A Typographical Formula for Success

A photo of a child's spelling test, and the word "adventurous" mis-spelled

When I saw it, I sort of shook my head, grieved, and went on.

Which is progress, because there was a time, not all that long ago, when I would have raged against it, shouted at the heavens, and inundated every single social media outlet in which I participate to complain about it.

Actually, now that I think about it, I should probably be more concerned that my response was so tame.

The offending thing was in a legal contract that I was reviewing for a project in which I was about to be involved. Going through a binding legal agreement that was about to be entered into between two parties, every nuance of which held meaning and obligations to all parties involved…in short, a document which should never be entered into lightly…I saw it: a typo.

So glaringly obvious that it couldn’t have been missed. Except that it had, as though rushing the document out the door was more important than having someone proofread it.

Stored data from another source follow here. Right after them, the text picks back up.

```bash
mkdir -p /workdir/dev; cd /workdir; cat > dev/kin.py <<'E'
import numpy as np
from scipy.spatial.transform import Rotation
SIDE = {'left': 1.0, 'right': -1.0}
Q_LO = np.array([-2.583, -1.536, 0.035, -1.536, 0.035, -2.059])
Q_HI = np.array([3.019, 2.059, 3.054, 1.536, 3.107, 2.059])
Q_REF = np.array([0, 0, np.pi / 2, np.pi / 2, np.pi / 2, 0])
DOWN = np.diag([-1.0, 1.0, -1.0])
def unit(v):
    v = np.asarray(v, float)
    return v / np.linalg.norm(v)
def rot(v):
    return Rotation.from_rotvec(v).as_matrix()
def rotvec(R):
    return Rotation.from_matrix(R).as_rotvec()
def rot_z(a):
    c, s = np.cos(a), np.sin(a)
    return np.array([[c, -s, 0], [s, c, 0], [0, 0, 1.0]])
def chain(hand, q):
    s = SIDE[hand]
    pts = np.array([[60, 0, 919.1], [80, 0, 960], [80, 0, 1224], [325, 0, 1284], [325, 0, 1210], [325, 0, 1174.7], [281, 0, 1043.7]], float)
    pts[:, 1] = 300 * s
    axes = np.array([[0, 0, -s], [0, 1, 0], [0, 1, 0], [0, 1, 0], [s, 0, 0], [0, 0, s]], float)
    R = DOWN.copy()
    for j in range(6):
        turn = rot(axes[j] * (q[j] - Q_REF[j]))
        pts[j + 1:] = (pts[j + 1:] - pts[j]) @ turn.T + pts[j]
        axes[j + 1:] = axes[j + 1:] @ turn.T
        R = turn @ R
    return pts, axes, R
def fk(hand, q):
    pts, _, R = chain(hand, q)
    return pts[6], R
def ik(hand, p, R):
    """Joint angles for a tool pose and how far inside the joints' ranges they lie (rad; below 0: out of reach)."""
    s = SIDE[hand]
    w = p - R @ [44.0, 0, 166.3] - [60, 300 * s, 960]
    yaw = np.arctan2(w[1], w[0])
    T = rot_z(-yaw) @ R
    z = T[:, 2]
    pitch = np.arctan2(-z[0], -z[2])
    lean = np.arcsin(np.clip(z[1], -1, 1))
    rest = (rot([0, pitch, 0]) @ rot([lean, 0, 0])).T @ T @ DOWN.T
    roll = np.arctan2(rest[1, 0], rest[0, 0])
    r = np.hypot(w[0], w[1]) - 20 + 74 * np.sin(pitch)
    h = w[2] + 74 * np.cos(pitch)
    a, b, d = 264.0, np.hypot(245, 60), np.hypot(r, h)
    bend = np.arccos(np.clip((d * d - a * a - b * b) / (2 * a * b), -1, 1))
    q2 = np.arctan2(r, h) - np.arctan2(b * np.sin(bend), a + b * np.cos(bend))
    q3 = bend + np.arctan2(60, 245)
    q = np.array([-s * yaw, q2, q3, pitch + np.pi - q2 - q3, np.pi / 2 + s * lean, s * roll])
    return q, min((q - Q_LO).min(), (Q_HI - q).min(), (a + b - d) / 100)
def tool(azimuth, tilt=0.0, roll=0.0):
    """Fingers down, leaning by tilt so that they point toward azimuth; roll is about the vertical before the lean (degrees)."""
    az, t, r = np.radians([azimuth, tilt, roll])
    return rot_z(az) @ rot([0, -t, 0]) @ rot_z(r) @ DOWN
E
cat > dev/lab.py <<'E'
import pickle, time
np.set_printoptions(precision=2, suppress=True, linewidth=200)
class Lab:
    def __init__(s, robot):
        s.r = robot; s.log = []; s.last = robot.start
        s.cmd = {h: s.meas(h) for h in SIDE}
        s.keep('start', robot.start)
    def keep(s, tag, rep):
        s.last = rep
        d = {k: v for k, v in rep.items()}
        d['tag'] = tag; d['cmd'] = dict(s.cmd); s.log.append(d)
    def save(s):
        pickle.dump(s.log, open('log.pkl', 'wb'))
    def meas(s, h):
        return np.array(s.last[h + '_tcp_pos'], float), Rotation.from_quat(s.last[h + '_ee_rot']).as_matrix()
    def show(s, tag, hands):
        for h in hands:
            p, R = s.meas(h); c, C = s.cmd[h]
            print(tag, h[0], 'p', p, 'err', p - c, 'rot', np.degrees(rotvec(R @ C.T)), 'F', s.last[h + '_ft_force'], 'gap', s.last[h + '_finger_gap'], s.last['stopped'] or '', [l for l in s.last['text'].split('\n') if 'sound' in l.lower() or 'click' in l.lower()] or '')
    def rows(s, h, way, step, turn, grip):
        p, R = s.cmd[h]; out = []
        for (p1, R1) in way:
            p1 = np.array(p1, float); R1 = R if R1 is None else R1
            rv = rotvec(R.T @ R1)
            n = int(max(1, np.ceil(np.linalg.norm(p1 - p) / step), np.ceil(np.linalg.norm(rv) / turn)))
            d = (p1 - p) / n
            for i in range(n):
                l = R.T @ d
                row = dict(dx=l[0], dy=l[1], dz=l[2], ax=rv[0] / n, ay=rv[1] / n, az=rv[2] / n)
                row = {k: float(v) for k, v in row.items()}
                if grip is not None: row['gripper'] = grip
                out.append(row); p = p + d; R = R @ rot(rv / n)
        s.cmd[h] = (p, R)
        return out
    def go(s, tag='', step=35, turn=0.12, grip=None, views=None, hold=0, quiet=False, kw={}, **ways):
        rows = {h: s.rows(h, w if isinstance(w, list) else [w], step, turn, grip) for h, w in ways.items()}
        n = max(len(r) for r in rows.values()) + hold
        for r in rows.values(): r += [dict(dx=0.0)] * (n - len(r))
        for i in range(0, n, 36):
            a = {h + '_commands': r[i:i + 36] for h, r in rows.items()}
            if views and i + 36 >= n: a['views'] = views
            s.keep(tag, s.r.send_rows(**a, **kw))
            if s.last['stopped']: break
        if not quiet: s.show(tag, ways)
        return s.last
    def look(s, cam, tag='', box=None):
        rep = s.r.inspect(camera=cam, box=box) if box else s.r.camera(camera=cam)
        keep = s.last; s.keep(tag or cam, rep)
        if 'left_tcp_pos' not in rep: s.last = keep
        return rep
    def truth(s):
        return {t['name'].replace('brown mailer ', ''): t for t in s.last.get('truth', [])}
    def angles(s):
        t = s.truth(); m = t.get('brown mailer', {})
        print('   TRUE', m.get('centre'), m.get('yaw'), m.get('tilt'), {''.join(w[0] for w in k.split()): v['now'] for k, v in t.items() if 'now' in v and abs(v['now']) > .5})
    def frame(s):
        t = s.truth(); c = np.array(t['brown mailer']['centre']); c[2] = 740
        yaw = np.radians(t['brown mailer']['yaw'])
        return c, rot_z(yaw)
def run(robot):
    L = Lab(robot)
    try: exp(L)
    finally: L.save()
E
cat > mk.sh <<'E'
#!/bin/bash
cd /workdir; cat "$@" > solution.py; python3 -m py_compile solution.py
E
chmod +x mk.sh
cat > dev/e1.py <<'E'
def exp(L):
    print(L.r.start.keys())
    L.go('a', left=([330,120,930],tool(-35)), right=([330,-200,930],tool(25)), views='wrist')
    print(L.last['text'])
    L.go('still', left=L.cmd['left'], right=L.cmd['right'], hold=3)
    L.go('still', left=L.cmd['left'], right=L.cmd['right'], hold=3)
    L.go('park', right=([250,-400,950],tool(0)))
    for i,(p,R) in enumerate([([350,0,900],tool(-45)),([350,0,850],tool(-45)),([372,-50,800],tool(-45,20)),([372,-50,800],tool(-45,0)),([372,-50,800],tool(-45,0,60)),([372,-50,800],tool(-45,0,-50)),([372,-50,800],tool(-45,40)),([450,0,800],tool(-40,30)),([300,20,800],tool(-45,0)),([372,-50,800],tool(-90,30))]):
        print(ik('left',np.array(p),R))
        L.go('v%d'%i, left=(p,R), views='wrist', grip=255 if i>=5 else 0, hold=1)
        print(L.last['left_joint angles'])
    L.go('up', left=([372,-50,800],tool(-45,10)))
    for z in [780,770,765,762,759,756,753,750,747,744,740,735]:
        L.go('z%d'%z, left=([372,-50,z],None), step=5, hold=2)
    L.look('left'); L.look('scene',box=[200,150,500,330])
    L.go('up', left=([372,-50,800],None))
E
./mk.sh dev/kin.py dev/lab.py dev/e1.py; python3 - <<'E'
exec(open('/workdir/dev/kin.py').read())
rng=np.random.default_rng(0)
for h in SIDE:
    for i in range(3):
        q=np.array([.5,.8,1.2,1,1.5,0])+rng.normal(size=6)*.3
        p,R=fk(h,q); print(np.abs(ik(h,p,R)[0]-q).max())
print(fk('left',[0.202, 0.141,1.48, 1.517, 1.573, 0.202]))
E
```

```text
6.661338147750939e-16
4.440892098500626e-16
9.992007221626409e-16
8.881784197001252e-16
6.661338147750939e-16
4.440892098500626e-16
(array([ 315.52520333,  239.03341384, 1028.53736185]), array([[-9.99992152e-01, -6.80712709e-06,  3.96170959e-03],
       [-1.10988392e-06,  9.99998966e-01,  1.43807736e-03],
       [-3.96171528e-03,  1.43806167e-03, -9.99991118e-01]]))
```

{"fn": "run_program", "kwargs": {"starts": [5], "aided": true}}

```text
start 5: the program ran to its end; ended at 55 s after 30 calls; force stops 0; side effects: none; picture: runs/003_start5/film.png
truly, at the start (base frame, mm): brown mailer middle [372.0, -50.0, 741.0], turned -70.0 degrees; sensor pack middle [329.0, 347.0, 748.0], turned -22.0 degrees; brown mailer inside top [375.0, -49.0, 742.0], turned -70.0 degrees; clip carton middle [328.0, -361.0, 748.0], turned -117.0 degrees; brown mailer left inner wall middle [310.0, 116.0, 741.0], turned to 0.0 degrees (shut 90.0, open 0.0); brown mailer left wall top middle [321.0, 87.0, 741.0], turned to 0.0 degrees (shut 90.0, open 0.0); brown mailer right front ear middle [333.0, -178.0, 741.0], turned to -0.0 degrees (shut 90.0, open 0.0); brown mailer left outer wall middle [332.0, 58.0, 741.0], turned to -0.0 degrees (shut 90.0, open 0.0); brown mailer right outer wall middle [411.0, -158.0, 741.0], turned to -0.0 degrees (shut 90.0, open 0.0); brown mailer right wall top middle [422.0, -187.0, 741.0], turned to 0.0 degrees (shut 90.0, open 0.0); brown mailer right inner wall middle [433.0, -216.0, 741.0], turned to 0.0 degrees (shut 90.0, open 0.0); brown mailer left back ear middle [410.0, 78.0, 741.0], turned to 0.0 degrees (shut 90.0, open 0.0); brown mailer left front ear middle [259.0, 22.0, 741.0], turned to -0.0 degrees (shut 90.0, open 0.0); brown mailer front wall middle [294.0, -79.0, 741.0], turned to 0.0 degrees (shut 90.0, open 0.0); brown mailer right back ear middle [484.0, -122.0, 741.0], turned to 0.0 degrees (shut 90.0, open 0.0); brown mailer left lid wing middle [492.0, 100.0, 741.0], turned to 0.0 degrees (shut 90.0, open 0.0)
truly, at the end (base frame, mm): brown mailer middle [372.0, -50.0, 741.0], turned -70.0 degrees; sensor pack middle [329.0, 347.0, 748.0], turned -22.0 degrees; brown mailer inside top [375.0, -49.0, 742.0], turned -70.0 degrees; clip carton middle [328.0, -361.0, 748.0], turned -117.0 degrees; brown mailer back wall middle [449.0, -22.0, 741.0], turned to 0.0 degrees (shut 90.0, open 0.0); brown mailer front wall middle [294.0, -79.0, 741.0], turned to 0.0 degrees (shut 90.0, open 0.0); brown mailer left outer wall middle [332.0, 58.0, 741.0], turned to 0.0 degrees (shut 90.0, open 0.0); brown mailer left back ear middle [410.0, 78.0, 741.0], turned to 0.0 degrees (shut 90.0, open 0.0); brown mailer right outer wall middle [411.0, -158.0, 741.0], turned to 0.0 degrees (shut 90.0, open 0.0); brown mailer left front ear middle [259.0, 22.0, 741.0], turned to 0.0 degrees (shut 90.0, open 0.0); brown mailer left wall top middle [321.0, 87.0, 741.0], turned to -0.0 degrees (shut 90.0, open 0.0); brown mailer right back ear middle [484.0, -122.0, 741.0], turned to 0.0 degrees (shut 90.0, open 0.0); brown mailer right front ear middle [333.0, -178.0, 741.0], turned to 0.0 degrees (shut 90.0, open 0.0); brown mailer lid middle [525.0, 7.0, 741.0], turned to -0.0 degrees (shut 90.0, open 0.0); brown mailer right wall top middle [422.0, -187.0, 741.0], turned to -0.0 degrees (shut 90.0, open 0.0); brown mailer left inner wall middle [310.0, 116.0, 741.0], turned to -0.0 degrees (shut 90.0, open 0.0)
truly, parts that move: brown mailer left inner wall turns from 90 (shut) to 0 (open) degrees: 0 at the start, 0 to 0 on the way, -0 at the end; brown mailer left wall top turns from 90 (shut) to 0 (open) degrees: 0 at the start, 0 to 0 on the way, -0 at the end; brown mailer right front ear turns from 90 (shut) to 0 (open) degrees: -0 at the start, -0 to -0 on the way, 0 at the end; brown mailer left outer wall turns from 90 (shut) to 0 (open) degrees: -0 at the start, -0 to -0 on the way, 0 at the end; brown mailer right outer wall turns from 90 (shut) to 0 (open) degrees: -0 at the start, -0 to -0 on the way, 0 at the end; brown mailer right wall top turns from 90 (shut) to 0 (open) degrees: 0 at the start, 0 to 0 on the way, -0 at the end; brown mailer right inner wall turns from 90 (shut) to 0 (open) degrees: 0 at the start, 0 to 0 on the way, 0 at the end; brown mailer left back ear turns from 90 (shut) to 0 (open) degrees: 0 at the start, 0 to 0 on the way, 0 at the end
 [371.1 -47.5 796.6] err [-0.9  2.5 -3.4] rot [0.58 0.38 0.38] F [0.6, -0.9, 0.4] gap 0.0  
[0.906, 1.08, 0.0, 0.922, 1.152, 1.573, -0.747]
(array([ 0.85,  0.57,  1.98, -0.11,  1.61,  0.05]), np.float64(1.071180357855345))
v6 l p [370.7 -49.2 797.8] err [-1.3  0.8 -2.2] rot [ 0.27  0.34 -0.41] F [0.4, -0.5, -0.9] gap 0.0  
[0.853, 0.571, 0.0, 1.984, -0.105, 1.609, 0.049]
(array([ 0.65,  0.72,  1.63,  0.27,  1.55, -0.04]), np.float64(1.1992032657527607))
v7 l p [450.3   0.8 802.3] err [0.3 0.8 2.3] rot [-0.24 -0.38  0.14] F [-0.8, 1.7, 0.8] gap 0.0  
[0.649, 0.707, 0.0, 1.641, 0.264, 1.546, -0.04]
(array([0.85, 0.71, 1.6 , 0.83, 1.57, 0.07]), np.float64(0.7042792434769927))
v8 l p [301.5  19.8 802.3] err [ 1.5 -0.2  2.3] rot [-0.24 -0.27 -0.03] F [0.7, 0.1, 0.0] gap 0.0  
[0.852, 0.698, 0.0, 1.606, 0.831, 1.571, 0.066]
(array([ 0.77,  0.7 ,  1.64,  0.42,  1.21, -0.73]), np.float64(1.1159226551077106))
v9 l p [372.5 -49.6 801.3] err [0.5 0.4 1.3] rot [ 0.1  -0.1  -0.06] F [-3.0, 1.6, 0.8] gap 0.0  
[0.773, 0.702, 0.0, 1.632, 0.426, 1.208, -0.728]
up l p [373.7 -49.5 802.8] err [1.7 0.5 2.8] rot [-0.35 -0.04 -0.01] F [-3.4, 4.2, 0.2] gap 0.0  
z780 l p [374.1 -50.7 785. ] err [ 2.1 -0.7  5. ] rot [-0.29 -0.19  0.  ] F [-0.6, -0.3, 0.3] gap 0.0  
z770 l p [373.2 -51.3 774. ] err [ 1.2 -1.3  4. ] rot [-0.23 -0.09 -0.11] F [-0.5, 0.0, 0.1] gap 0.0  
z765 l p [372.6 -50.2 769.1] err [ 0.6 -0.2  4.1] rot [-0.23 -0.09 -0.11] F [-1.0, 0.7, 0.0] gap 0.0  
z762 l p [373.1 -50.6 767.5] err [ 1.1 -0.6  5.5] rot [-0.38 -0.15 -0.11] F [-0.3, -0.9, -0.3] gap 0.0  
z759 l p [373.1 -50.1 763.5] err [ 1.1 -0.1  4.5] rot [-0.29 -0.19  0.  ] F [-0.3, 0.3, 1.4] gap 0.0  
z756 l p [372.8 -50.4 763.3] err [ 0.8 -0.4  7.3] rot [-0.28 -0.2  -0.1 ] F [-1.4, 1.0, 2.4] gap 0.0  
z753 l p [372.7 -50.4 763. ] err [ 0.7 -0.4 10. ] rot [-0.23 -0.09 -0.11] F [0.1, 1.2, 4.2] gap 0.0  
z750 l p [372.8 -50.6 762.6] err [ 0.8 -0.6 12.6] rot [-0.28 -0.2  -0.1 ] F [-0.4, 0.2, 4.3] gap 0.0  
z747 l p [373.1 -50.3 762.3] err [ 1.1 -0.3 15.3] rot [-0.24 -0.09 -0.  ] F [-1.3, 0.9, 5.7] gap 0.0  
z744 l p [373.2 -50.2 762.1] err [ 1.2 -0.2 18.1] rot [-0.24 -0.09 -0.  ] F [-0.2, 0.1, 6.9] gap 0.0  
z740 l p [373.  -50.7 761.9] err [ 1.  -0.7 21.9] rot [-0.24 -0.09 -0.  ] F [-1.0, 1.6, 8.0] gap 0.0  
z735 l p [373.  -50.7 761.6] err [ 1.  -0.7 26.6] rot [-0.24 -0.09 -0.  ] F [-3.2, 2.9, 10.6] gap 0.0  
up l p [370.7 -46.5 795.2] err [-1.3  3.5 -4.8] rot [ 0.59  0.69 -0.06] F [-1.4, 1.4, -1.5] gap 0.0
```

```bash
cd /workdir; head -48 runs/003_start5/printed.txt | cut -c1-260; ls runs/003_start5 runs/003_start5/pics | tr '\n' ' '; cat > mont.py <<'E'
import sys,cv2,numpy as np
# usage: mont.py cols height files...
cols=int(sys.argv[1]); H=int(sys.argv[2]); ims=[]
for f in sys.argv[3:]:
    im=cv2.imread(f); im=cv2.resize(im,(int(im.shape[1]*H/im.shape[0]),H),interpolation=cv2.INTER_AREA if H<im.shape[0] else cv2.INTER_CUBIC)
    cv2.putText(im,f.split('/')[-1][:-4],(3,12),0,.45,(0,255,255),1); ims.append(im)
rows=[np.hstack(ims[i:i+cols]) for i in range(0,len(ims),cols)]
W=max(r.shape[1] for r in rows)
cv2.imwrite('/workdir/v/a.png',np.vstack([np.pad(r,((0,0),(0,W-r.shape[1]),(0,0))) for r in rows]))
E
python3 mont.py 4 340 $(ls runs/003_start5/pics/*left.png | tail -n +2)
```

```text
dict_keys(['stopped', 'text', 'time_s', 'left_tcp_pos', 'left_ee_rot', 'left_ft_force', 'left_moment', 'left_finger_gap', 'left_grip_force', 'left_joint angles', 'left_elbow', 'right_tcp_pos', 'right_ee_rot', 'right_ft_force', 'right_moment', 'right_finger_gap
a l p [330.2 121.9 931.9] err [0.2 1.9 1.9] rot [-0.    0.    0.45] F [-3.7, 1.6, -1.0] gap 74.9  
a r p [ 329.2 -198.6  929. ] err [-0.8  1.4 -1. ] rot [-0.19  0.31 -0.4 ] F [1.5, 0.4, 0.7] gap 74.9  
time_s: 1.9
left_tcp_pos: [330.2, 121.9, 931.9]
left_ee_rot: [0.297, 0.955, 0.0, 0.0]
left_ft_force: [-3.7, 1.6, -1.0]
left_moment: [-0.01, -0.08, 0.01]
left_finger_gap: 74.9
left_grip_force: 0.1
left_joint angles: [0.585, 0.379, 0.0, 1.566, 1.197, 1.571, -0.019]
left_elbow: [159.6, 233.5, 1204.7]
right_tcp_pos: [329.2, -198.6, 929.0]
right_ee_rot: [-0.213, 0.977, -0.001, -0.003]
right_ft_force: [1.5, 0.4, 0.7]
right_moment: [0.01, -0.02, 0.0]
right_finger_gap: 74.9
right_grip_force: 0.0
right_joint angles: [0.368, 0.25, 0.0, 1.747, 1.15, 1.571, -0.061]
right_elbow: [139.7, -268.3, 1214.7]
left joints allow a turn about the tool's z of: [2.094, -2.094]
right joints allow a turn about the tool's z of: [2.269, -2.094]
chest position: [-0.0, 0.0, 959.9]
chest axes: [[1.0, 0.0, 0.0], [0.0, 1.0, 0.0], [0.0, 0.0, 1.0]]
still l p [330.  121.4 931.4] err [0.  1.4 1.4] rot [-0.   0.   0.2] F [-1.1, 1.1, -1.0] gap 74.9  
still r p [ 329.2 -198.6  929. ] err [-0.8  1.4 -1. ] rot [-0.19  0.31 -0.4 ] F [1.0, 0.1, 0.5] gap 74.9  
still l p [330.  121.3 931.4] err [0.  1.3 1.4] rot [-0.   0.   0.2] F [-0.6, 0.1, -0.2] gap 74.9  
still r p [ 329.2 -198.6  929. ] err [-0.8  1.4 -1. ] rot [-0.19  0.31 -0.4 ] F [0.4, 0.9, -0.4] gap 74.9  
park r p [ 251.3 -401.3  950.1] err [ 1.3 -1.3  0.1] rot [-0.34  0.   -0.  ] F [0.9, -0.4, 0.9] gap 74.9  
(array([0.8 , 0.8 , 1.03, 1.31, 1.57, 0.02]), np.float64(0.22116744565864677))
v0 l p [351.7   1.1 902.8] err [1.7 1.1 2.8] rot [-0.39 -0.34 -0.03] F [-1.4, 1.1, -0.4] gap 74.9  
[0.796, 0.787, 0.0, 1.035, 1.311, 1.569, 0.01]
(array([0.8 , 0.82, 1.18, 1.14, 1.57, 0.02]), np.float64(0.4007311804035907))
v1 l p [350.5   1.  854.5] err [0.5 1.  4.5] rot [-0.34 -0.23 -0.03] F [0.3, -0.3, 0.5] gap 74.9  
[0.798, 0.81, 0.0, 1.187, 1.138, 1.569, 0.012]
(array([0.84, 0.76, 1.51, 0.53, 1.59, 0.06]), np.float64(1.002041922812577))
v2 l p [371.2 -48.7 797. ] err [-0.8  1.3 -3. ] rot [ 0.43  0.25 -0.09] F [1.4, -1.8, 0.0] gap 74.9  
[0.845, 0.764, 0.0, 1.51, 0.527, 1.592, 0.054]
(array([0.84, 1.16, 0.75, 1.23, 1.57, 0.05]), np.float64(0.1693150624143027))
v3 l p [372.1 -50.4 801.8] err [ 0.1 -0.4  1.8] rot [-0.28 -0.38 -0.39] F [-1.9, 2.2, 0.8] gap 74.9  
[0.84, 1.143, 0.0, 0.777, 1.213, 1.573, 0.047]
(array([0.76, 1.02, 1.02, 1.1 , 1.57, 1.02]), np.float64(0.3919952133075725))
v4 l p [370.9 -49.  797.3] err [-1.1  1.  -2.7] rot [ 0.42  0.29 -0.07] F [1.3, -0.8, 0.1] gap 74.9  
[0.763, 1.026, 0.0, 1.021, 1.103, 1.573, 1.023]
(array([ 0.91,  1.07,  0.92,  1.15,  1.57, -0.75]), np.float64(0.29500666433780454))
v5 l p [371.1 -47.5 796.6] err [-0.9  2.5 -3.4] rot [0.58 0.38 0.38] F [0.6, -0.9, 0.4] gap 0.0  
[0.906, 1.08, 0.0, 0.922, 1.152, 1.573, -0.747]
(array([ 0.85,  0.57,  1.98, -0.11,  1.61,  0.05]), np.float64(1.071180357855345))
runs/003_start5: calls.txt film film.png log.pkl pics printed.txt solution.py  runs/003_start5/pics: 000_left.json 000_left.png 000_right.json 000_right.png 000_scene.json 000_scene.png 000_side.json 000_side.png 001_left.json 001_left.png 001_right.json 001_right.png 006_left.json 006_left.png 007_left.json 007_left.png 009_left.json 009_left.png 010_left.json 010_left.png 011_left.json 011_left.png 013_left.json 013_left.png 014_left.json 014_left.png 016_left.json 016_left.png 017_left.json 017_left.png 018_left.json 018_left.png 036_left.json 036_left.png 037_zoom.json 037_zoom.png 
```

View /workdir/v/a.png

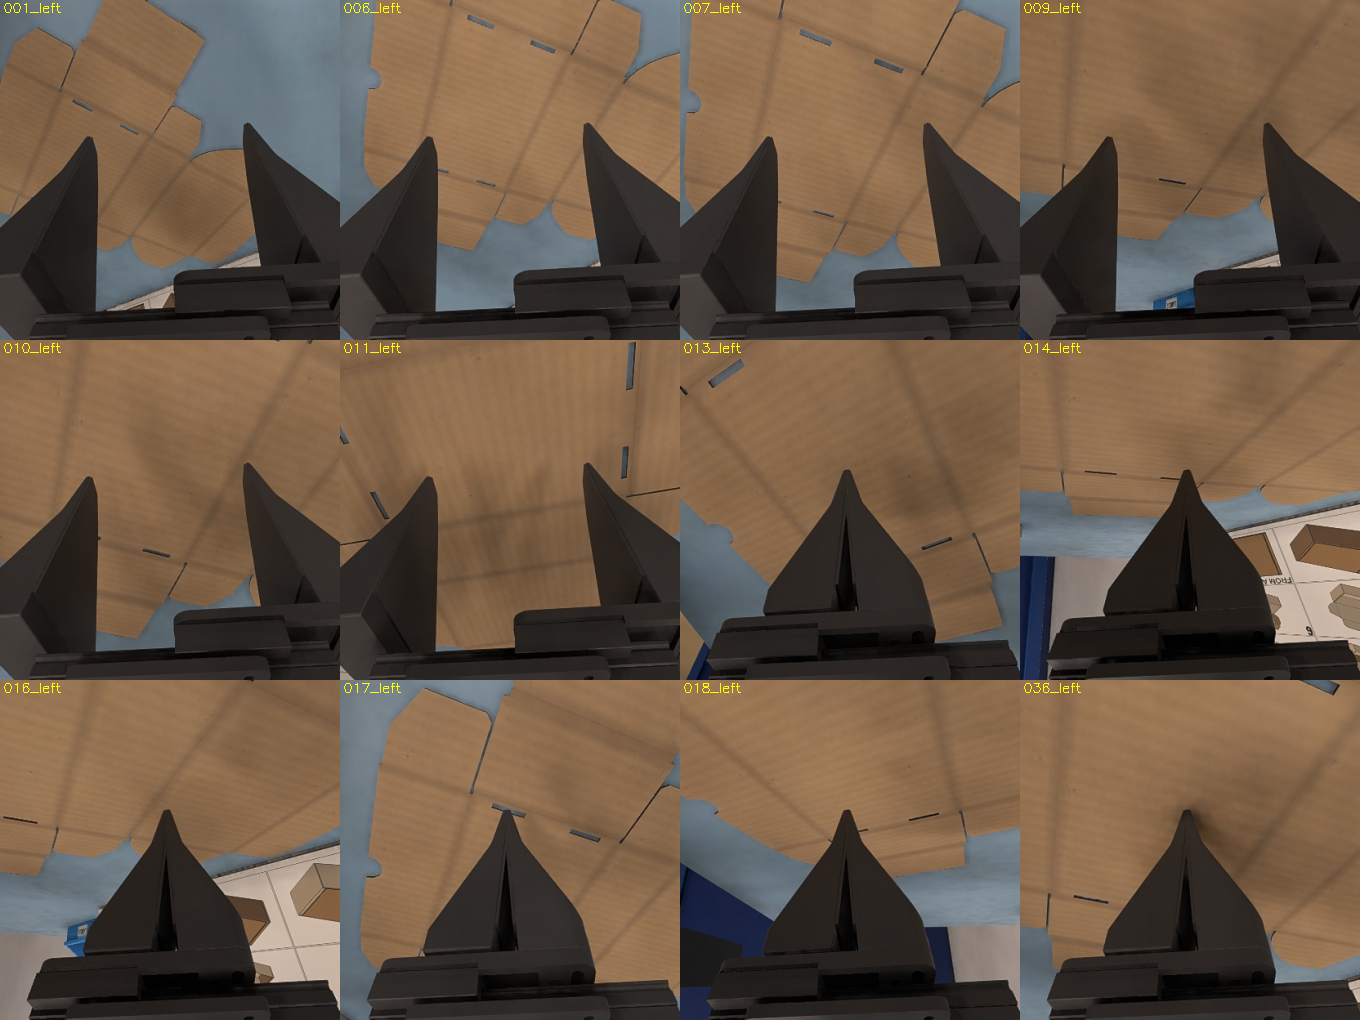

And I’m going to assume that, had someone proofread it, the error would have been caught, because…well, because otherwise I would lose all faith in an otherwise literate universe.

I see it everywhere on a regular basis. Formal business emails, company blogs, articles…it’s almost as though we’ve forgotten how to use English. In fact, I’ve seen two in a novel recently. I’m more forgiving of that in a way, though, because at least I know that a line-editor has been through it, and, when faced with the daunting task of correcting 500 pages of manuscript, I have difficulty faulting anyone for missing an article.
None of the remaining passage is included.